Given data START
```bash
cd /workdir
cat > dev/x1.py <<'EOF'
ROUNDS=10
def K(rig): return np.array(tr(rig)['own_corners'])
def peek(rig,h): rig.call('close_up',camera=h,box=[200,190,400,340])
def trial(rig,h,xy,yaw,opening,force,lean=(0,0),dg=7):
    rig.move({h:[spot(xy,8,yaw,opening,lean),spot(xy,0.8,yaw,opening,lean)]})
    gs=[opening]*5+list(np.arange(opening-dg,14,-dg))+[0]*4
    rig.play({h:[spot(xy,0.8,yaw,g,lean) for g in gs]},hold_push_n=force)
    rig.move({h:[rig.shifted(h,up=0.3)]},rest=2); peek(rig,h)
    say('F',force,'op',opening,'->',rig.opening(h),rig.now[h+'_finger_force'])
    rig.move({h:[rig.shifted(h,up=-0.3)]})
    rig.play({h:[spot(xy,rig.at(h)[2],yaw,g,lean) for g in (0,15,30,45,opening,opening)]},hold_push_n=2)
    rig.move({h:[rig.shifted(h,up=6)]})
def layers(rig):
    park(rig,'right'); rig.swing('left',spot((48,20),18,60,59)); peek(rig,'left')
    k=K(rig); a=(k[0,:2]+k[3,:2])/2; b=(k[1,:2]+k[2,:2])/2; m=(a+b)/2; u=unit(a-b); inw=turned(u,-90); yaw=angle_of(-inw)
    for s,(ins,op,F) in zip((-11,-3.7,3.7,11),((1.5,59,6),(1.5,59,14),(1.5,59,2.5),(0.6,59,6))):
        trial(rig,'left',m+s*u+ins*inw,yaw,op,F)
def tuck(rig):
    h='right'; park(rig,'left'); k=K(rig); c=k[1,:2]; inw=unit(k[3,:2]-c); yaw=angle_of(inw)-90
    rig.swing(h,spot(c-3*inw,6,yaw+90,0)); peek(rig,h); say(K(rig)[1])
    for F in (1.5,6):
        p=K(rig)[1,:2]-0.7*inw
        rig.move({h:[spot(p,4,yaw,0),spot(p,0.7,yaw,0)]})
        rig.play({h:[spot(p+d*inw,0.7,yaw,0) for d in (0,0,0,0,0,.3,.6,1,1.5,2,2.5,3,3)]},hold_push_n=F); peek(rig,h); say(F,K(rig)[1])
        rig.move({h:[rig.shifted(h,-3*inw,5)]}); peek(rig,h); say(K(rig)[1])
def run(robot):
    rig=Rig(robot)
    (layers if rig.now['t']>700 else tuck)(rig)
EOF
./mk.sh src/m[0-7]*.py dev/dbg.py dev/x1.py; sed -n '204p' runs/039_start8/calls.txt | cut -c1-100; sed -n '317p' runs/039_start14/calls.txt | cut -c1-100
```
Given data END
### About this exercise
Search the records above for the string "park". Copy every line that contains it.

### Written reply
    park(rig,'right'); rig.swing('left',spot((48,20),18,60,59)); peek(rig,'left')
    h='right'; park(rig,'left'); k=K(rig); c=k[1,:2]; inw=unit(k[3,:2]-c); yaw=angle_of(inw)-90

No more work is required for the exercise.